Das Ehesachengesetz begründete nicht nur den Begriff der Ehe als einen der Gerichtsbarkeit des weltlichen Rechts unterliegenden Vertrag, dessen Auflösung von beiden Parteien angestrengt werden konnte, sondern es ist auch bemerkenswert, dass für verheiratete Frauen bisher nicht anerkannte Rechte begründet wurden. So konnte beispielsweise geschiedenen oder entfremdeten Ehemännern angehalten werden, Unterhaltszahlungen an ihre Ex-Frauen zu leisten, und sowohl verheiratete als auch geschiedene Frauen durften ohne Zustimmung ihrer Ehemänner Eigentum erben, kontrollieren und vererben. Das Einkommen von geschiedenen Frauen wurde geschützt, und Frauen wurde ein eingeschränktes Sorgerecht für ihre Kinder eingeräumt. So alltäglich diese Rechte in der modernen westlichen Gesellschaft auch erscheinen mögen, waren sie Mitte des 19. Jahrhunderts in England revolutionär.

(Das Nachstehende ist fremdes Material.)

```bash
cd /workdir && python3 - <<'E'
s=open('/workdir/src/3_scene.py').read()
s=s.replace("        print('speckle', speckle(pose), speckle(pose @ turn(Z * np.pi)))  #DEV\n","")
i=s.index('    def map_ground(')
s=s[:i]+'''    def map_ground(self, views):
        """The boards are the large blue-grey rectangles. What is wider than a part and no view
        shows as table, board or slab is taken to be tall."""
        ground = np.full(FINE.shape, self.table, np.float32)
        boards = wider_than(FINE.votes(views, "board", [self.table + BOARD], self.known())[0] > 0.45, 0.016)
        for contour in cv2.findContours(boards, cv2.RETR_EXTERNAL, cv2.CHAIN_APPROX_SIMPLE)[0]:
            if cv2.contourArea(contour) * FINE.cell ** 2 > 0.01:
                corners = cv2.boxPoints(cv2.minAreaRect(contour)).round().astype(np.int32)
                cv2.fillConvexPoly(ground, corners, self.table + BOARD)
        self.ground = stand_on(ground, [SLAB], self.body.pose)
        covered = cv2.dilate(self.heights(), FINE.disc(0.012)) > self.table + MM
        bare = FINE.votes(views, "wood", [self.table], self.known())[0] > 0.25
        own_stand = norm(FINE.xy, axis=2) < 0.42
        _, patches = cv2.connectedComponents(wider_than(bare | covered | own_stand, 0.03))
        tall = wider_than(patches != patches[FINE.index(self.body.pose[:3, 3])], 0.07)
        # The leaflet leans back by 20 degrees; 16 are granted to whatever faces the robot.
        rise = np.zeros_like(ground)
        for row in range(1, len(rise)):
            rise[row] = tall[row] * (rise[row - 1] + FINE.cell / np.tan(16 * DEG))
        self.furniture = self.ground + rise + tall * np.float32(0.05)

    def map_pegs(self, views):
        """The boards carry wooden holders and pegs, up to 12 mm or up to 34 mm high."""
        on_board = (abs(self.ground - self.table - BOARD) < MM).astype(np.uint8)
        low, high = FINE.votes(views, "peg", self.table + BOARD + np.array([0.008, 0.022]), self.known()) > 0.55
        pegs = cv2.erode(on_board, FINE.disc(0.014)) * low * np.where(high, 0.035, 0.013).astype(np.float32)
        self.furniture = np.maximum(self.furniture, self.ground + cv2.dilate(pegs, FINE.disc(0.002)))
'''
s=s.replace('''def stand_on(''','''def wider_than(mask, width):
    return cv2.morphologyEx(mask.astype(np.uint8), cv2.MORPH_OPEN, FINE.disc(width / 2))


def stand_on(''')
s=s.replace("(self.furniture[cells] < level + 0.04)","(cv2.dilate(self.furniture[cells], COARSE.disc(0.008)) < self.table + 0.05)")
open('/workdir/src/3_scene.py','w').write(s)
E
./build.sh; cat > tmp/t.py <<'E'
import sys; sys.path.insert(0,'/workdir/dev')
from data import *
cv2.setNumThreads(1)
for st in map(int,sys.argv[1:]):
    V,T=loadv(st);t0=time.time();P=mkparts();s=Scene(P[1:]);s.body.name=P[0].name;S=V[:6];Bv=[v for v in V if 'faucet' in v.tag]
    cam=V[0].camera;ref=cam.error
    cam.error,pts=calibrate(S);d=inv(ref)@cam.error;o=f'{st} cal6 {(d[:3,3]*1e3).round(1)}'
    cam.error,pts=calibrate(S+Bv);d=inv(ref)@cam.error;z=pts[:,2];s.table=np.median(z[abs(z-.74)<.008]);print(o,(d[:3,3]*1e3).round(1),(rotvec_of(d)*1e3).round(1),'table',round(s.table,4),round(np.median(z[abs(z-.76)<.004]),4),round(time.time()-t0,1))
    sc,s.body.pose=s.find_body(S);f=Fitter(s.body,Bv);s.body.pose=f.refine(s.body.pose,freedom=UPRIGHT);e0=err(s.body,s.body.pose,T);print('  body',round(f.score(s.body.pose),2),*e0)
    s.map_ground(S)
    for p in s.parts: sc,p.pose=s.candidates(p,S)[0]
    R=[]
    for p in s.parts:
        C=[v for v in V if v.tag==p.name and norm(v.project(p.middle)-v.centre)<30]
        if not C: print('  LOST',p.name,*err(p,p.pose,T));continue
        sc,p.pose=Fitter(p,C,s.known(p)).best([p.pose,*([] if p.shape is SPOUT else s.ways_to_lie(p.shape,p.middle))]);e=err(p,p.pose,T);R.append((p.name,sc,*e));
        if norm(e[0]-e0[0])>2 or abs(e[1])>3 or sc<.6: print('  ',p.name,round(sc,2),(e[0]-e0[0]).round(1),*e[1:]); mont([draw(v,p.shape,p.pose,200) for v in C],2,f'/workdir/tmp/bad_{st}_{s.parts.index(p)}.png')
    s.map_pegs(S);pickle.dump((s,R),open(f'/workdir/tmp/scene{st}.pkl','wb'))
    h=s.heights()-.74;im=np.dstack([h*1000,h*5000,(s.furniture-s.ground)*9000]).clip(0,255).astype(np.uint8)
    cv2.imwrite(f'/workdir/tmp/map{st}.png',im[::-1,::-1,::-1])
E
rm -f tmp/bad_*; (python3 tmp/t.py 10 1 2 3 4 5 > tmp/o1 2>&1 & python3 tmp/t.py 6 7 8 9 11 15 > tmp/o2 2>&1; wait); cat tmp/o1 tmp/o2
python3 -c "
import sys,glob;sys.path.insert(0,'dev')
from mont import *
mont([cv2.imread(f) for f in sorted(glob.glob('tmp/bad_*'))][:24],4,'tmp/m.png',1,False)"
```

Sowohl vor als auch nach der Verabschiedung des Gesetzes waren die Scheidungsgründe eng und schwerwiegend und erforderten fast immer, dass der Petent ein ehebrecherisches Verhalten des Angeklagten nachweisen musste. Das Gesetz änderte wenig an dieser Situation; Tatsächlich musste eine Frau, die die Scheidung beantragte, nicht nur den Ehebruch ihres Mannes beweisen, sondern auch, dass er entweder Bigamie, Desertion, Grausamkeit oder Inzest begangen hatte. Ein Mann, der die Scheidung nach dem Gesetz beantragte, musste dagegen nur den Ehebruch seiner Frau beweisen.
Obwohl das Gesetz unverhohlen zugunsten der Rechte von Männern gekippt war, war das Gesetz sehr umstritten und es wurde befürchtet, dass die Erleichterung des Zugangs zu Scheidungen für mehr Menschen sowie die Ausweitung des Geltungsbereichs der Frauenrechte die Institution der Ehe ernsthaft beschädigen würden. Das für Scheidungsfälle eingerichtete Gericht, das Gericht für Scheidungs- und Ehesachen, erwarb sich jedoch großen Respekt für die Integrität und Ausgewogenheit, mit der es operierte. Tatsächlich wurde von den mehr als 1,000 Scheidungen, die es in den ersten drei Jahren seines Bestehens bewilligte, nur eine im Berufungsverfahren aufgehoben. Das Gericht erfreute sich auch bei Frauen als Beschützer ihrer Rechte großer Beliebtheit.
Dem Matrimonial Causes Act von 1857 kann zugeschrieben werden, dass er eine Reihe bedeutender Veränderungen in der britischen Rechtsprechung eingeleitet hat, darunter das Ende der Doctors‘ Commons, die Modernisierung des Anwaltsberufs selbst und die Vereinheitlichung der Rechtssysteme von England und Wales. Ihr Einfluss auf die britische Gesellschaft, sowohl durch die Erleichterung der Scheidung als auch durch die Beendigung des Systems der Anerkennung verheirateter Frauen als Eigentum ihrer Ehemänner, ist unschätzbar.